Graphically, assuming Bitcoin-style deflationary block rewards, the pivot from staking to lending on the Ethereum network would look like this:

Lending overtakes stakingCourtesy Tarun Chitra, Hoe lent ETH overtakes staked ETH as block rewards fall

The implications are stark. Proof of Stake networks cannot safely reduce block rewards because doing so would encourage stakers to switch to lending. The pivot point would be that at which staking was less lucrative than lending. If block rewards were to fall continuously, the incentive to lend instead of staking would stay indefinitely.

Exposure to Attack

If block rewards on PoS networks do fall in this manner, the network will always be susceptible to attackers using collateral to borrow through smart contracts. By increasing borrowing demand, they will increase the interest rate.

Once the interest rate hits the point at which it exceeds the rewards from staking, it will have the effect of attracting staked coins into the borrowing market — reducing the number of staked tokens. 

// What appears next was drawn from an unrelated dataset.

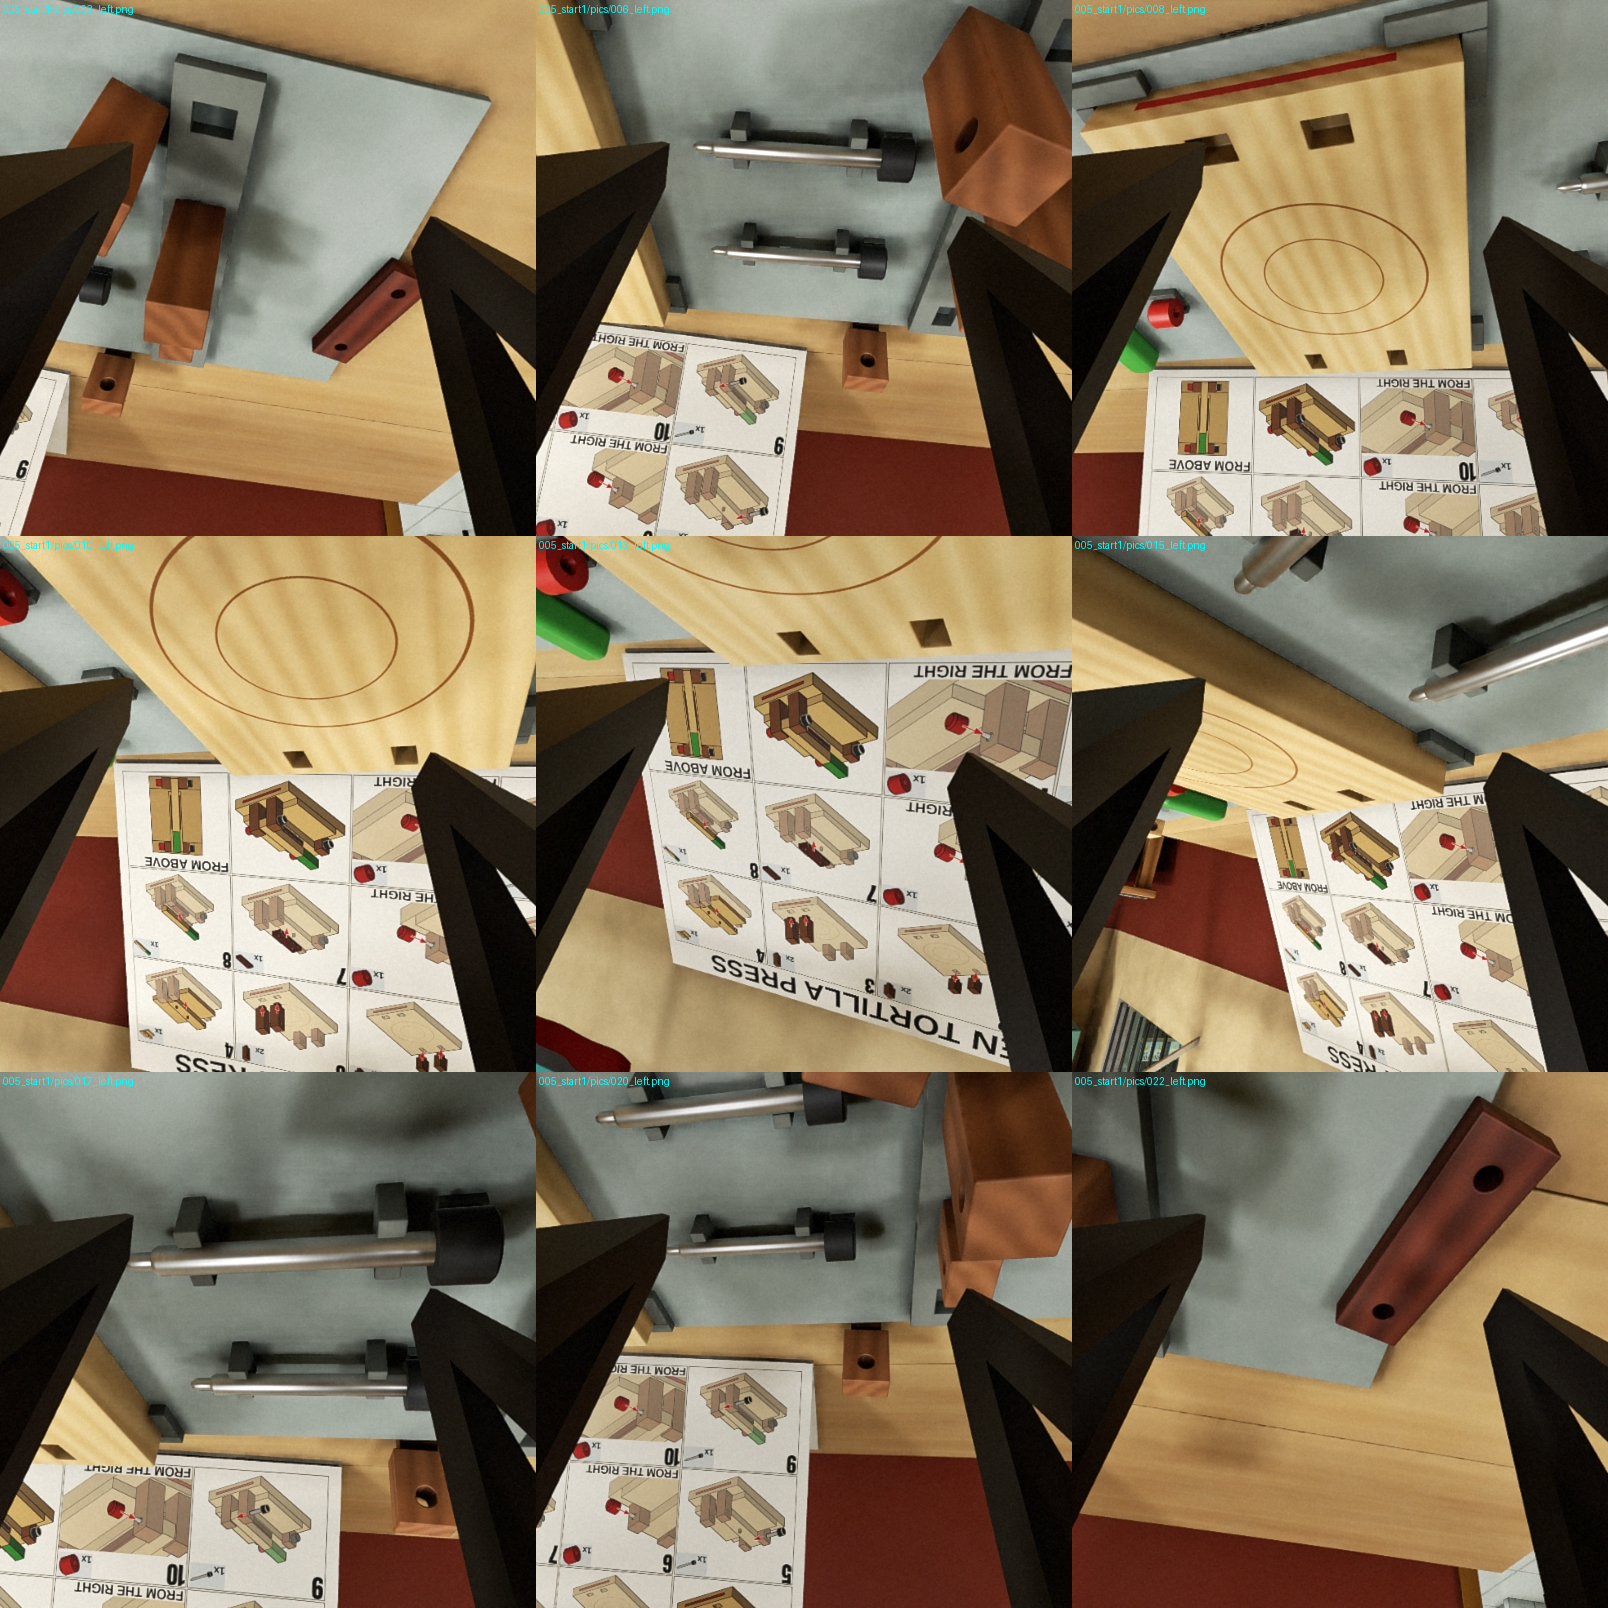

The twin knock-on effects of this are that as the number of tokens staked falls, traders may short the underlying asset due to its fading security, causing downward price pressure. Secondly, as more and more stakers abandon it for lending, a malicious actor could purchase a large number of tokens, stake them, and undermine the security of the network.

The implications for Proof of Stake chains are clear. Their security relies on inflationary tokenomic models. Without a continued level of incentives to stake tokens and help secure the network, the rewards from lending will erode interest in staking.

In deflationary models with falling block rewards, “on-chain lending smart contracts can cannibalize network security in PoS systems.” Tokenomic design becomes critical. Incentives to stake must always ensure that on-chain lending contracts cannot switch the balance in favor of lending over staking. PoS networks must deploy inflationary models to protect their own security.